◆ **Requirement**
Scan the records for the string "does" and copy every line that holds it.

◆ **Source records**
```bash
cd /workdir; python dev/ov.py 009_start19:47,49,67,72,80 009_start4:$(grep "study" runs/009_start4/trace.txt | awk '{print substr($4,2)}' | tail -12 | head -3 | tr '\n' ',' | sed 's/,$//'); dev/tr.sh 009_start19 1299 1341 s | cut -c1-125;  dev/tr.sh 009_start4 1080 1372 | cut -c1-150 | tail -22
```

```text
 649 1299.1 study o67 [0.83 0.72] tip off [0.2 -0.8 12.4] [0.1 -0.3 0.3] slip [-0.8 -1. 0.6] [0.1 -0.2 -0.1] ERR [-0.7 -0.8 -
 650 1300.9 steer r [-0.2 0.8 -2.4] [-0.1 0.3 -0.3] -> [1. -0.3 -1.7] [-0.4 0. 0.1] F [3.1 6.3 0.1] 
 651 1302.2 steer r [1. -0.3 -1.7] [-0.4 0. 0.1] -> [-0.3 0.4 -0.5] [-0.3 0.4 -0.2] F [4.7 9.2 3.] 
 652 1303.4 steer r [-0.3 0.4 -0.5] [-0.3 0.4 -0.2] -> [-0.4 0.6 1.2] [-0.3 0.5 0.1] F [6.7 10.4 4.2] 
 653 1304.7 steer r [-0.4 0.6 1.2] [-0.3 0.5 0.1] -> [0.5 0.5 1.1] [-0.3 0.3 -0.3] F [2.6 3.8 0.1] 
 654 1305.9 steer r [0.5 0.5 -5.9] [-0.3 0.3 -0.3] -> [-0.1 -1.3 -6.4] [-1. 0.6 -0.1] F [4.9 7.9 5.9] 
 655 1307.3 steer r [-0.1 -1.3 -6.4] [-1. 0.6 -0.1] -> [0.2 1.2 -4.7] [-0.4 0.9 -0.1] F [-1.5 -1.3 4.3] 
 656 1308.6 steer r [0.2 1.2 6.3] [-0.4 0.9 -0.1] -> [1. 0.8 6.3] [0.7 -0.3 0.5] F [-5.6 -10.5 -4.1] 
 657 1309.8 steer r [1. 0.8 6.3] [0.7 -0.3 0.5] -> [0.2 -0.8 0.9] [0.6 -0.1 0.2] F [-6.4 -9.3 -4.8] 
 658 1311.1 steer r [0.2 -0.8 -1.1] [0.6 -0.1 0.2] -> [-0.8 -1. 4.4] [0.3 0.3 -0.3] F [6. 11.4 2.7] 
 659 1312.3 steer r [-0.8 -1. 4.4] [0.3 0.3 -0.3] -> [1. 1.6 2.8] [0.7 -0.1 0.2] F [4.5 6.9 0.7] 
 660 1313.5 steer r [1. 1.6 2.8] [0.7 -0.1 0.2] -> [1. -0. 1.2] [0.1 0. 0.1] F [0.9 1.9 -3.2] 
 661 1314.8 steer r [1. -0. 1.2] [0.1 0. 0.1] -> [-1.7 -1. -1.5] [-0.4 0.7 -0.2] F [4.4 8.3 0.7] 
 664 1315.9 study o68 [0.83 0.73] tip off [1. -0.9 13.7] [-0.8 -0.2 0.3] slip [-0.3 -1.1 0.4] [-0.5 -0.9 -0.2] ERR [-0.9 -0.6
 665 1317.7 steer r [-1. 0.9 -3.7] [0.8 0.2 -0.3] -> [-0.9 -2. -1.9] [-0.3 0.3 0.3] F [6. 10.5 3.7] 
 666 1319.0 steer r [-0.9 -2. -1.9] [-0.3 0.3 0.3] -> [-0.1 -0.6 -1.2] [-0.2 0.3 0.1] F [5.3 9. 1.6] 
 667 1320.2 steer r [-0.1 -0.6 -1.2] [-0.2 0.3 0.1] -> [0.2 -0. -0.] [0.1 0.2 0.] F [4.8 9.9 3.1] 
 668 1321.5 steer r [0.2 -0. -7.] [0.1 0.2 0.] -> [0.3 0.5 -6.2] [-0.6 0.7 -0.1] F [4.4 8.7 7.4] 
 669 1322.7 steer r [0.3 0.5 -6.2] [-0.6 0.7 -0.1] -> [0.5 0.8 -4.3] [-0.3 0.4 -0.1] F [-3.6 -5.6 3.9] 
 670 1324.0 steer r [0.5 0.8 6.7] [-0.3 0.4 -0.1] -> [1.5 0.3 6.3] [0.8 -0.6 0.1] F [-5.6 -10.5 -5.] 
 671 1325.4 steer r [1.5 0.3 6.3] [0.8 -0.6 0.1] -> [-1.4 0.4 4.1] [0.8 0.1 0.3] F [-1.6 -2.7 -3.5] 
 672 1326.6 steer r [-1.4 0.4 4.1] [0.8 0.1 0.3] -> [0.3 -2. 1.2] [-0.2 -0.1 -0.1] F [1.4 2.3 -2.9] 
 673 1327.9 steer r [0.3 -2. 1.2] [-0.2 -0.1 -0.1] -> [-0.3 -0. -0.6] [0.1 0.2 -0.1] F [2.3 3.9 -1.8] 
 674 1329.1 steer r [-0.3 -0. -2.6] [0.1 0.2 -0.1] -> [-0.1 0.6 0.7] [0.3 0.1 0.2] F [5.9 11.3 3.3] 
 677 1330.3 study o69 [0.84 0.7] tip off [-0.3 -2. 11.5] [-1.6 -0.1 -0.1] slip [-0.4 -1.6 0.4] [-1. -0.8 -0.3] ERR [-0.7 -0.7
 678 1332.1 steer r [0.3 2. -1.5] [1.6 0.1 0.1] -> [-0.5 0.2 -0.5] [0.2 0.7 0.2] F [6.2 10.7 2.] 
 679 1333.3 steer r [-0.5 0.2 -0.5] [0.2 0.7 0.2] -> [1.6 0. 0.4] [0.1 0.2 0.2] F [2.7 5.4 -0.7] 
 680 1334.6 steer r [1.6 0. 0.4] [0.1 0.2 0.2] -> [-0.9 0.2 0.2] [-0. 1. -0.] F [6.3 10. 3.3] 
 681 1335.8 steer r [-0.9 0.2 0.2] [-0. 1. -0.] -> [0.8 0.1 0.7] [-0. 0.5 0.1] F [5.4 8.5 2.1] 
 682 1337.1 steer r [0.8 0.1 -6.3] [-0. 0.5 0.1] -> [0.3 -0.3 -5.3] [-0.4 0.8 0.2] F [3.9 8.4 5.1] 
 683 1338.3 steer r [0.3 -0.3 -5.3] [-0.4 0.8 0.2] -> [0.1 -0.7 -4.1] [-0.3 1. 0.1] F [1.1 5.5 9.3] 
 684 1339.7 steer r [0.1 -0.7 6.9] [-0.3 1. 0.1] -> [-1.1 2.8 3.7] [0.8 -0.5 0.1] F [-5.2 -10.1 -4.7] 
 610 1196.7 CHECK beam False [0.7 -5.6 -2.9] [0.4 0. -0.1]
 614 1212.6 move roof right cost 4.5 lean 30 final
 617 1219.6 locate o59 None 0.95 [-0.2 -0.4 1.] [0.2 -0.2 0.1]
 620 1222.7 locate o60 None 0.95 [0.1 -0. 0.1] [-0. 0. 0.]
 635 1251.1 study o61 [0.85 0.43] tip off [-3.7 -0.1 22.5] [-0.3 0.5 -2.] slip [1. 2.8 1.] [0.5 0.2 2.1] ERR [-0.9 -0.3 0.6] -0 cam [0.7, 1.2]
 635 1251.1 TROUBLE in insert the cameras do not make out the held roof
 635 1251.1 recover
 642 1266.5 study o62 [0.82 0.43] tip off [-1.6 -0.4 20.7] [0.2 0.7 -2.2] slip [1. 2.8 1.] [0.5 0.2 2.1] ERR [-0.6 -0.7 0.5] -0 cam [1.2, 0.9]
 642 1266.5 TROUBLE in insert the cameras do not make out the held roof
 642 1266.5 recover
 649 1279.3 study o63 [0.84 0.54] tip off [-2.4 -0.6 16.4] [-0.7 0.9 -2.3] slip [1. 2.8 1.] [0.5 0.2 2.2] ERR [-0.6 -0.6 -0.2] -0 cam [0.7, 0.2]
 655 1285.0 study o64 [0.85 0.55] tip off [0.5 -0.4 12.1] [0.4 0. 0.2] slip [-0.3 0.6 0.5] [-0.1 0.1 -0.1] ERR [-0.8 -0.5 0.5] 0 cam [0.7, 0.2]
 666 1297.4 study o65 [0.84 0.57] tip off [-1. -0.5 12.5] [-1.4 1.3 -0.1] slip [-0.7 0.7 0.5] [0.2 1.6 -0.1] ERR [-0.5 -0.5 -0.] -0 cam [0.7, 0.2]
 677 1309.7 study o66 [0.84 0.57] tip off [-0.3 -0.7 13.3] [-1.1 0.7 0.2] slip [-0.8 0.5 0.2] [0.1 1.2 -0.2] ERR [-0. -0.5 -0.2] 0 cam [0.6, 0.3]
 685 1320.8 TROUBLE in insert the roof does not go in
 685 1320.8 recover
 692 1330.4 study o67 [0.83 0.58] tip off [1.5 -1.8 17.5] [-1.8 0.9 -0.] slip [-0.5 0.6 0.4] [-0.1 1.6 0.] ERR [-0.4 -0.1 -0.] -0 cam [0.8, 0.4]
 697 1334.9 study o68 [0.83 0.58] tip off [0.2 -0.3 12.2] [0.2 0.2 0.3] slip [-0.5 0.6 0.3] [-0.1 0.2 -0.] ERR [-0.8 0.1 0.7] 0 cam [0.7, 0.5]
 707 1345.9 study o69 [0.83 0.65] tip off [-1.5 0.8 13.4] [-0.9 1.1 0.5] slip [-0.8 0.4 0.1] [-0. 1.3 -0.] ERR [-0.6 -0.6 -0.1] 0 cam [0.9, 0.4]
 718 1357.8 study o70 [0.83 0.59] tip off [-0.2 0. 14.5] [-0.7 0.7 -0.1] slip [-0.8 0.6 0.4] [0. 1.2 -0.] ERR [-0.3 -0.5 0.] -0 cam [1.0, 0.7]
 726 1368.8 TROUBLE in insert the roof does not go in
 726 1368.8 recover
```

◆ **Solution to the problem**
 685 1320.8 TROUBLE in insert the roof does not go in
 726 1368.8 TROUBLE in insert the roof does not go in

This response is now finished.